冒頭はフォンがカメを買うシーンから始まり、何か意味があるのだろうと思いながらもよくわかりませんでしたが、今から思えば、また穿った見方ではありますが、ペットショップの水槽は中国で、フォンの水槽は香港ということでしょうし、直接的にはカメの不自由さはフォンの不自由さでしょう。最後にそのカメがエドワードの母親によって川に捨てられて行方知れずになることも、自らの力によってはどうすることも出来ないフォン=香港の閉塞感の隠喩と取れなくもありません。

その見方で言えば、母親の言うがままに行動するエドワードは香港行政府であり、母親は中国政府にも見えてきます。まあ、そこまで意味を込めて映画をつくる制作者はいないとは思いますが、いずれにしても香港の息苦しさが感じられる映画ではあります。

香港と中国、偽装結婚

後半になりますと、偽装結婚の相手である福州の楊樹偉が登場し面白くなります。

10年前の偽装結婚は、家族との折り合いが悪く、家を出るためにお金の必要なフォンが、業者を通して香港のIDカードを欲しい福州の楊樹偉と契約したということです。その後、業者が倒産してそのままになっていたということになっています。

映画は前半のラブコメ展開に重きを置いたつくりになっており、この偽装結婚の経緯などはかなり省略されています。理由はわかりませんが、映画の質としてはそれがマイナスになっています。この偽装結婚の経緯や、なぜ10年もそのままになっていたのか、またどうやって楊樹偉と連絡をとったのかなどていねいに描けばずいぶんと違った映画になったように思います。

とにかく、楊樹偉は香港のIDカードを取りアメリカに渡りたいと考えています。具体的にこのIDカードがどういうものかはわかりませんが、香港での居住権や就労はもちろんのこと香港人と同等の権利が得られるのでしょう。

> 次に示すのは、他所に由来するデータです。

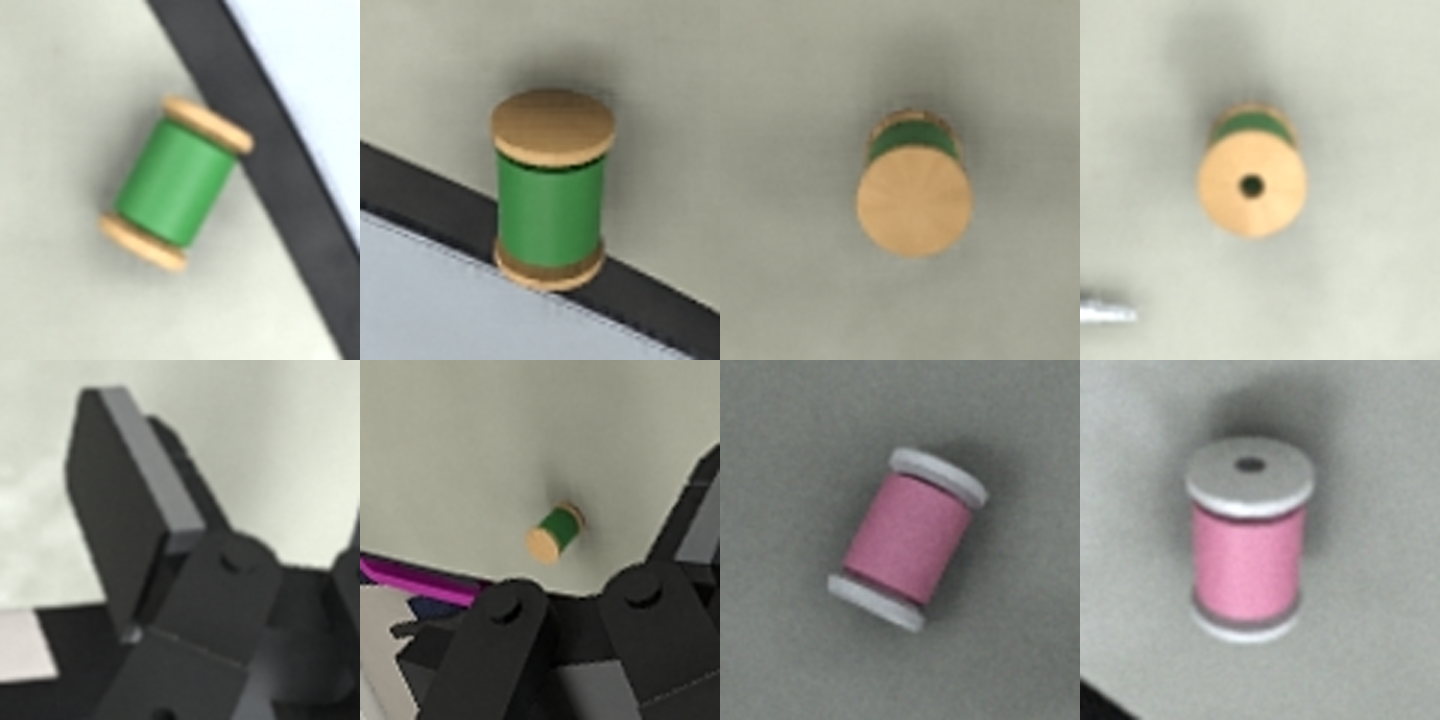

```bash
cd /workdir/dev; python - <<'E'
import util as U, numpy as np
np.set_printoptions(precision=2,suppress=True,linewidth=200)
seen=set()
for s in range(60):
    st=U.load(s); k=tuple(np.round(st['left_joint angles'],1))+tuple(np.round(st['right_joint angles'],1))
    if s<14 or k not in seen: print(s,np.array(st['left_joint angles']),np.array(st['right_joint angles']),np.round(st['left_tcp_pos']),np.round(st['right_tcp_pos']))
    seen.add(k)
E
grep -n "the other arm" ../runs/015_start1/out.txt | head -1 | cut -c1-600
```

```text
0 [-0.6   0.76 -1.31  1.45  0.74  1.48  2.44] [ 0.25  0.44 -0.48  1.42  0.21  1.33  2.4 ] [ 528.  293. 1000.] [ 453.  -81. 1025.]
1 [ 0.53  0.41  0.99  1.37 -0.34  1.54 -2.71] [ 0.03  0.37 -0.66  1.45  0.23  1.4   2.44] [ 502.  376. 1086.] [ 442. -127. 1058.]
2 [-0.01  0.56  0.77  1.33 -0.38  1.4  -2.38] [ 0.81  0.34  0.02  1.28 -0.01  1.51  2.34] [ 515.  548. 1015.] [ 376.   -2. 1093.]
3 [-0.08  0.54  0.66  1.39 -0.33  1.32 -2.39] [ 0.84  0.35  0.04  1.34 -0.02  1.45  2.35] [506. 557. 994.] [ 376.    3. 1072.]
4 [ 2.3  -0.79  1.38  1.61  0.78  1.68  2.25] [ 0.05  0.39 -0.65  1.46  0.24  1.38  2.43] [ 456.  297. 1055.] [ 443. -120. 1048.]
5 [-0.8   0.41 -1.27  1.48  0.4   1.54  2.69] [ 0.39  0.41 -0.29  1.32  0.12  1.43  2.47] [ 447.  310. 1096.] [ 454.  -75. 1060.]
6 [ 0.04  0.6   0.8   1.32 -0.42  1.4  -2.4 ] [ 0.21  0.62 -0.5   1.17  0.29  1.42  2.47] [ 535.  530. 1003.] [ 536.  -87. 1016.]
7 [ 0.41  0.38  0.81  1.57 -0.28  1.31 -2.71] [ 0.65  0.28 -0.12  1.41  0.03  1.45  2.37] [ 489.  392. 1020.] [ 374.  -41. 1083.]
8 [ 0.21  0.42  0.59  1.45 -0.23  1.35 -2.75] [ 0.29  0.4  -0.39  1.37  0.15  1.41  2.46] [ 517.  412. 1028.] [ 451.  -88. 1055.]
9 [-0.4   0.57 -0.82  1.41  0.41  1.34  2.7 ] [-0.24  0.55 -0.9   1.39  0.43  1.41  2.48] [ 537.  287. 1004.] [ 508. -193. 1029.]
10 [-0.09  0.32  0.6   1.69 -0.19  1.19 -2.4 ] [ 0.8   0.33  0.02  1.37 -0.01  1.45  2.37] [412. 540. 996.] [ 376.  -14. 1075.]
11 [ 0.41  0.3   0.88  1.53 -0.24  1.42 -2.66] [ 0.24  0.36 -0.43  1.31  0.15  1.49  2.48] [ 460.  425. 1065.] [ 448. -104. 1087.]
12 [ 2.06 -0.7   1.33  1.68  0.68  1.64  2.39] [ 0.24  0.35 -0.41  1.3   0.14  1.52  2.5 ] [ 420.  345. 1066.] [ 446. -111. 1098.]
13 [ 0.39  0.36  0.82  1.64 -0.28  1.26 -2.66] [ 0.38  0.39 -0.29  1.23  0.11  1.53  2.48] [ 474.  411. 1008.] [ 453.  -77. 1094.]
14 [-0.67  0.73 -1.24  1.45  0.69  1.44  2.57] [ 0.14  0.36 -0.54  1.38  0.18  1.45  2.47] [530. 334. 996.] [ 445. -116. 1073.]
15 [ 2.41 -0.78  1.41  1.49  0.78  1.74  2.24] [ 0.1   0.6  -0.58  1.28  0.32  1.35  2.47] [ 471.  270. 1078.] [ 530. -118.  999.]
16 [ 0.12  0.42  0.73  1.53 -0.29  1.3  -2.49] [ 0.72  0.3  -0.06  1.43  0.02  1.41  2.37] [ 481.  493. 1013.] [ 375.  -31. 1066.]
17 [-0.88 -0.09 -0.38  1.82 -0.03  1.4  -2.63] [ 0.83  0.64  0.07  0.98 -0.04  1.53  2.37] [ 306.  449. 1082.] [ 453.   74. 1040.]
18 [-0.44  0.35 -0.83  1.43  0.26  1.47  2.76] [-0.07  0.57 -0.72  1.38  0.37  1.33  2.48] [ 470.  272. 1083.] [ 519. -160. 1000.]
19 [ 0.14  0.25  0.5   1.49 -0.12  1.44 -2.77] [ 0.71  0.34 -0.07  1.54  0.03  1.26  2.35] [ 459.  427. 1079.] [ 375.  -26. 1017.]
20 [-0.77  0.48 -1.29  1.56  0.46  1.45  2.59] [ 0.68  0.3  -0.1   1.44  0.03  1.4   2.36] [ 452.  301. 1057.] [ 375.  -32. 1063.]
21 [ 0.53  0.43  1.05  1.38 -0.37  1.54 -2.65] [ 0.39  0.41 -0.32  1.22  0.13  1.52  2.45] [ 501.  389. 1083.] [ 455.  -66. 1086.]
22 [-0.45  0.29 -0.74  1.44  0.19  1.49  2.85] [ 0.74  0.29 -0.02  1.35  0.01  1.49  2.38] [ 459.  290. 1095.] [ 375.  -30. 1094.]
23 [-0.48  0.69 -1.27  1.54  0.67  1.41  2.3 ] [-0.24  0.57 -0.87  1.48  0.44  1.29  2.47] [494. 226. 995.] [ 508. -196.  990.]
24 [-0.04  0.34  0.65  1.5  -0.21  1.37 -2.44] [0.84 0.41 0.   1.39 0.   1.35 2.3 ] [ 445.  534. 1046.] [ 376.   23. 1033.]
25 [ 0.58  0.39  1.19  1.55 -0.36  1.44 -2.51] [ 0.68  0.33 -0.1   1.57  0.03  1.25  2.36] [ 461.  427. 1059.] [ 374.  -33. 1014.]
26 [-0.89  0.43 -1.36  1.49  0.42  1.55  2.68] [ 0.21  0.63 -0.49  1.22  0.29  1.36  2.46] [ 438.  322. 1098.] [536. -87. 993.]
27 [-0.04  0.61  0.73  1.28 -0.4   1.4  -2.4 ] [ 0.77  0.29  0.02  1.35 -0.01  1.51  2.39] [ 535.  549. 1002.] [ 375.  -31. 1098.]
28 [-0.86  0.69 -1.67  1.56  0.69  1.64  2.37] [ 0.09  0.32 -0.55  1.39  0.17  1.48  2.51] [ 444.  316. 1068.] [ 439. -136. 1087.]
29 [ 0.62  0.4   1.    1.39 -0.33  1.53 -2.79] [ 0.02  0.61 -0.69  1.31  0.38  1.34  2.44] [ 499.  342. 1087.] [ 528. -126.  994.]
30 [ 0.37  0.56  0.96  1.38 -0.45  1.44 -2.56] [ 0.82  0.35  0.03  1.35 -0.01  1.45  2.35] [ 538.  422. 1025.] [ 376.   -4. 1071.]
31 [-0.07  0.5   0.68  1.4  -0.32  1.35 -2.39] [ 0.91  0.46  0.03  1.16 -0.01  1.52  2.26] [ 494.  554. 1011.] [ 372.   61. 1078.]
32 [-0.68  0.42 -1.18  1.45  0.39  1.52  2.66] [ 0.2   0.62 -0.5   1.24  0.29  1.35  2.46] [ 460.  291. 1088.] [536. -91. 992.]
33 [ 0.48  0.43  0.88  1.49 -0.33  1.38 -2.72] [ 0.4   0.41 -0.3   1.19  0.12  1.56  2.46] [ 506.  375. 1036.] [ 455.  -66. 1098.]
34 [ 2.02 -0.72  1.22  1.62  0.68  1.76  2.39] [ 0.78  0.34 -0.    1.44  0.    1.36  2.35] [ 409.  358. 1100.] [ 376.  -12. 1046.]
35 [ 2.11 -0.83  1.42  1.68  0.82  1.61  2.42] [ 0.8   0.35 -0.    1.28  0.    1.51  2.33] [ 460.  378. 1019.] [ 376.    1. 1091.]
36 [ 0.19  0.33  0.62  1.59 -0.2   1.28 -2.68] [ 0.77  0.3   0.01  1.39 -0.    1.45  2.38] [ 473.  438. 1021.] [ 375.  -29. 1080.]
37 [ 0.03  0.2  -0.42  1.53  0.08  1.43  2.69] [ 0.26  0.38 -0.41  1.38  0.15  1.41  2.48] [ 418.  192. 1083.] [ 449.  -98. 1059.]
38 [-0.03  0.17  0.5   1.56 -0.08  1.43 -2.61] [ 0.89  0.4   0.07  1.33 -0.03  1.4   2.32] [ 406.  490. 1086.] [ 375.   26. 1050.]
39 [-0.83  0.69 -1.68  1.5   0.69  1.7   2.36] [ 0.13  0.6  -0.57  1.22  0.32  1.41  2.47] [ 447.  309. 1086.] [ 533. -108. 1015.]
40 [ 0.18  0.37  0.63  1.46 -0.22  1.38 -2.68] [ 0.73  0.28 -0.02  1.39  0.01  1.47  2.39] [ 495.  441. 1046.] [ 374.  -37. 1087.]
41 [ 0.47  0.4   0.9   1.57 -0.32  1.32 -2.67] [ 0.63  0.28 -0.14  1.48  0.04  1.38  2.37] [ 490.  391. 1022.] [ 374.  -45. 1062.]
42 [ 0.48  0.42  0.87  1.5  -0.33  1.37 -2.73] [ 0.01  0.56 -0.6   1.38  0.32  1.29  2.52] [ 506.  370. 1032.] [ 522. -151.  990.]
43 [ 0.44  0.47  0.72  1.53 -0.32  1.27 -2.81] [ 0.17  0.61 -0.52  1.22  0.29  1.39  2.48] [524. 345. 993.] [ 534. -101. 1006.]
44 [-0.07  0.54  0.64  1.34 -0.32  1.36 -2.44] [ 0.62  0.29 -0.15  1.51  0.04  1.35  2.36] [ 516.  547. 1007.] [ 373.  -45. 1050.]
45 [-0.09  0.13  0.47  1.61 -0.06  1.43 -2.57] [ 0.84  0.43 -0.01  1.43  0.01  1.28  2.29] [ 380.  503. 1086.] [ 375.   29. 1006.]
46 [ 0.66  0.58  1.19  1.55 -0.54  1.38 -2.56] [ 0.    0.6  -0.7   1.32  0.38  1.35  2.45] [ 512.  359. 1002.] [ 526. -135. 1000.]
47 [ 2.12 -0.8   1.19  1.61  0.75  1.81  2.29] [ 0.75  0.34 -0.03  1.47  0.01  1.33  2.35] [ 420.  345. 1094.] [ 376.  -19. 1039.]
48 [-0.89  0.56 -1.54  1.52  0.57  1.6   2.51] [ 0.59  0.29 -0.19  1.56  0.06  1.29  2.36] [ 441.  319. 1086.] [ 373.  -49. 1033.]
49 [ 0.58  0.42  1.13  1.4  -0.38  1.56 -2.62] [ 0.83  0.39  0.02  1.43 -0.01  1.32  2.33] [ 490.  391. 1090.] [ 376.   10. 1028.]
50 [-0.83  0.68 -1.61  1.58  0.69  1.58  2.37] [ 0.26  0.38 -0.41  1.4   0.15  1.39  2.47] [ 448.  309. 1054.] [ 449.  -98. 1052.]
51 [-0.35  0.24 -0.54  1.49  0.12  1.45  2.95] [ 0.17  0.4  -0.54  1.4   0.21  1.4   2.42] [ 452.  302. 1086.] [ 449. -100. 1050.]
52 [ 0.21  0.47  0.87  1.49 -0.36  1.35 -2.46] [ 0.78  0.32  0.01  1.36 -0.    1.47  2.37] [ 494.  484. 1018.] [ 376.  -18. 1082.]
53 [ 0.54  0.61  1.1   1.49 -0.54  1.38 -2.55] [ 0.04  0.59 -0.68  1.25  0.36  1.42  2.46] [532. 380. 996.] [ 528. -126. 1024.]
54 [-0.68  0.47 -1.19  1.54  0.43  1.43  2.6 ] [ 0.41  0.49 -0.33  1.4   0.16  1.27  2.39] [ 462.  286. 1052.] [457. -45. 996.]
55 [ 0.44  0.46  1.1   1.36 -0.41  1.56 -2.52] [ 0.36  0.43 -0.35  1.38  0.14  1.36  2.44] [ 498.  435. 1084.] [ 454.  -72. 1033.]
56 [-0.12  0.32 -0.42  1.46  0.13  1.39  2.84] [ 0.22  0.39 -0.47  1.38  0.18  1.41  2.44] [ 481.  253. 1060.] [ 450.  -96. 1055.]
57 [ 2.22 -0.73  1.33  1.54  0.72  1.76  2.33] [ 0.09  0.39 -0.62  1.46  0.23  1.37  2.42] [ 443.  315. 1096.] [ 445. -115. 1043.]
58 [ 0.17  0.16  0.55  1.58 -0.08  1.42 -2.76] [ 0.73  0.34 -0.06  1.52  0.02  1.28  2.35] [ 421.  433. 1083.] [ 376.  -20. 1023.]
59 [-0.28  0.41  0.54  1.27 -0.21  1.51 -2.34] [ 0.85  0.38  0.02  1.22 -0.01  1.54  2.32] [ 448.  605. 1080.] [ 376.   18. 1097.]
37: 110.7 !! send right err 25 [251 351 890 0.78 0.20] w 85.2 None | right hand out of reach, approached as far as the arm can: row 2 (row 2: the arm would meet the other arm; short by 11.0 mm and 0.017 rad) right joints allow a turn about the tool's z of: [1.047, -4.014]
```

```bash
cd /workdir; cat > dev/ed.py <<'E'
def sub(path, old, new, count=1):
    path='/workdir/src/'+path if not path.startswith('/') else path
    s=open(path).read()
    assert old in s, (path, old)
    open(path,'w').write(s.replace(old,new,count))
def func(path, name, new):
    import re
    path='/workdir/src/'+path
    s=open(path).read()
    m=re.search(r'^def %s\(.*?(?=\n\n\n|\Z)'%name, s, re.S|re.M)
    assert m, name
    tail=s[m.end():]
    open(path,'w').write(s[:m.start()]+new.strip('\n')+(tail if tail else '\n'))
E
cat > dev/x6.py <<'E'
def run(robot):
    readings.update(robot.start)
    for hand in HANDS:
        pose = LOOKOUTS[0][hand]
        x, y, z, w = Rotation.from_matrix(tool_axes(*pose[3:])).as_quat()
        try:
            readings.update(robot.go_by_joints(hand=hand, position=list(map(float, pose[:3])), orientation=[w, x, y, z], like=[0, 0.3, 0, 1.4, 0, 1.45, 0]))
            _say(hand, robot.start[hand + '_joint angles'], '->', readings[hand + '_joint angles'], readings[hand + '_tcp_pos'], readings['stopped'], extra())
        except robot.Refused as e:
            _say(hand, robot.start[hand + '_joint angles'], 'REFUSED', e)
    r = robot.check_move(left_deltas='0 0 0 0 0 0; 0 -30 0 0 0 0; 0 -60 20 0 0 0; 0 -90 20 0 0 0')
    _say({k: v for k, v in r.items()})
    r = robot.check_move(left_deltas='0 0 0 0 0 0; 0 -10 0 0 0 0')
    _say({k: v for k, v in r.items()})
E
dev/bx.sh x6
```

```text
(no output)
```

この楊樹偉とフォンとのやり取りや離婚手続きの中で香港と大陸との違いや互いに相手を見下したいと思う気持ちなどが表現されていて面白いです。たとえば、お金のやり取りに対して楊樹偉が大陸ではすべて微博(ウェイボー)を使って電子決済だと言えば、フォンが微博は盗聴されているでしょと言ったり、フォンが50平米程度の家を探していることに対して、楊樹偉が100平米で豪邸なのか?!と香港の住宅事情を茶化したりします。

ただ、これは香港映画です。ファンが実際に福州へ行けばその街の風景は貧しそうにみえますし、楊樹偉の住まいも広くはあっても決して裕福な住まいではありません。それに、そもそも楊樹偉の服装もかなりダサく感じられるよう造形されています。これはかなり意図的でしょう。

というせめてもの中国へのしっぺ返しみたいな描写があり、結局、楊樹偉は一緒に暮らしている女性が妊娠したことから香港行きをあきらめて結婚することにし、フォンとの離婚を成立させることにします。

という2018年に撮られ、2019年の民主化運動真っ最中の時に上映された映画です。それからすでに5年、2023年の香港と大陸との関係はどうなっているのでしょう。

ということで、この「私のプリンス・エドワード」は2023年現在の香港を伝える映画ではないとは思います。